How else to explain the self-protective fictions and delusions now being heaped upon us by our justice department, our representatives in the Legislative Council, our journalists and—yes—even by our vaunted independent (?) judiciary and the barristers and solicitors who ply their trade in our courts of law.

political prisoner occupy activist protest rally democracy
Photo: In-Media.

But we can always take cold comfort in the maternal hand that Hong Kong’s Mother-in-Chief has extended to those who fall foul of the Hong Kong justice system.

As criticism and condemnation ring out around the globe over the recent court decision to jail the three most prominent student leaders of the 2014 Occupy movement for six to eight months, the reaction at home has been to circle the rhetorical and psychological wagons. This turning inward makes it so much easier to deny the obvious but unsettling truth that much of the rest of humanity now sees Hong Kong as a place where practising the wrong brand of politics can cost you your freedom.

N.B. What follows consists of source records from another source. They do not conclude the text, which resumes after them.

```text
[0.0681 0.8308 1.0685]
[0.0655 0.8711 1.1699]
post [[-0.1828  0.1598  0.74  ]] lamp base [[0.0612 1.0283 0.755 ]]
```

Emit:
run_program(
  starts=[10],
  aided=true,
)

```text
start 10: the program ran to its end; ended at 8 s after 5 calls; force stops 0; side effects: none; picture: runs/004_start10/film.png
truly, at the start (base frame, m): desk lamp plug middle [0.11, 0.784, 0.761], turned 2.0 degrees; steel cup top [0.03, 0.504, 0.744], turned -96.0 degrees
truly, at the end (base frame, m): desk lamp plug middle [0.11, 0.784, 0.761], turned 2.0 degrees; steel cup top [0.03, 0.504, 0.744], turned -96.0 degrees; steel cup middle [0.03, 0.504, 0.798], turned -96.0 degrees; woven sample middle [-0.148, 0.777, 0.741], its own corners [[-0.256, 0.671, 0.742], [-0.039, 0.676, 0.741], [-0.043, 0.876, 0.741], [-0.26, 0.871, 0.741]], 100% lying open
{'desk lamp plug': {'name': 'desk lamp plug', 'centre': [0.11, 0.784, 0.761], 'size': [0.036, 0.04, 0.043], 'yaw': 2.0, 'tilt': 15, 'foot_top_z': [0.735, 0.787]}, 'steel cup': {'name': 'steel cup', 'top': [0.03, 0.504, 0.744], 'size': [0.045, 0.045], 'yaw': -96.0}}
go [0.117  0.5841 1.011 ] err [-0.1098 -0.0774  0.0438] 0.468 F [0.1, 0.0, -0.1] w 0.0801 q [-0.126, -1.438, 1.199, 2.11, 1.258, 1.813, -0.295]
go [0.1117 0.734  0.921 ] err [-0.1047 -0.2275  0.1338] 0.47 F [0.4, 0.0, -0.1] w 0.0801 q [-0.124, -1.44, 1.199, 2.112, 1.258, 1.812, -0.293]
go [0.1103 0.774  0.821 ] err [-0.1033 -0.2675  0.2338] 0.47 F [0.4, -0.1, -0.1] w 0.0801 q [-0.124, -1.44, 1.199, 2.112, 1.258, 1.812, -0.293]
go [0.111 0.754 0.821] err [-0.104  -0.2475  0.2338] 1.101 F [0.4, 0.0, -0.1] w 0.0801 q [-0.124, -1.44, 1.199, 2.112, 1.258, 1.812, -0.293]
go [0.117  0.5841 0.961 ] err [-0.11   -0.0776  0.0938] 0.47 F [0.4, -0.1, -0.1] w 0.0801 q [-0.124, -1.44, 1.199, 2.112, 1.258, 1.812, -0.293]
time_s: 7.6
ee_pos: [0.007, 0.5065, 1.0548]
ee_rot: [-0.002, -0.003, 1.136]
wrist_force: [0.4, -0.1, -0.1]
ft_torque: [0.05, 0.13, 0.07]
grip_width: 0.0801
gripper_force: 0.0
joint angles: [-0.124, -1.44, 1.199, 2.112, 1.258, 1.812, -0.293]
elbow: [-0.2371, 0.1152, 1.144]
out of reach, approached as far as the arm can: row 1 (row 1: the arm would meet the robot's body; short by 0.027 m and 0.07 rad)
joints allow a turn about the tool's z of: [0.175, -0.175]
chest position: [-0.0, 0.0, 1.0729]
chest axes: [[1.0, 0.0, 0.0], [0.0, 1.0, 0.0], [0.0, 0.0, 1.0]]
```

But who cares what leaders in the US congress and European parliaments think? What do they know?

And why worry about an open letter denouncing the ruling signed by 25 distinguished political, legal and religious figures, including former British foreign secretary Sir Malcolm Rifkind, South Korea’s Ambassador for International Human Rights, Jung-hoon Lee, and Cardinal Charles Maung Bo of Myanmar?

Joshua Wong Nathan Law Alex Chow
From left to right: Joshua Wong, Nathan Law, and Alex Chow. Photo: Joshua Wong via Facebook.

Most importantly, why listen to “uninformed” attacks in “biased” western media outlets such as that well-known tabloid rag, the New York Times? Fake news!

The big, bad world beyond the shores of Little Hong Kong is irredeemably confused and wrong-headed about our affairs. Foreigners with a distorted western mindset just don’t understand: Here, when idealistic young people climb fences that aren’t supposed to be there in order to start embarrassing protests that we don’t want to happen, they must be punished in accordance with our laws—which, of course, can and do change any time the powers that be in Beijing want them to.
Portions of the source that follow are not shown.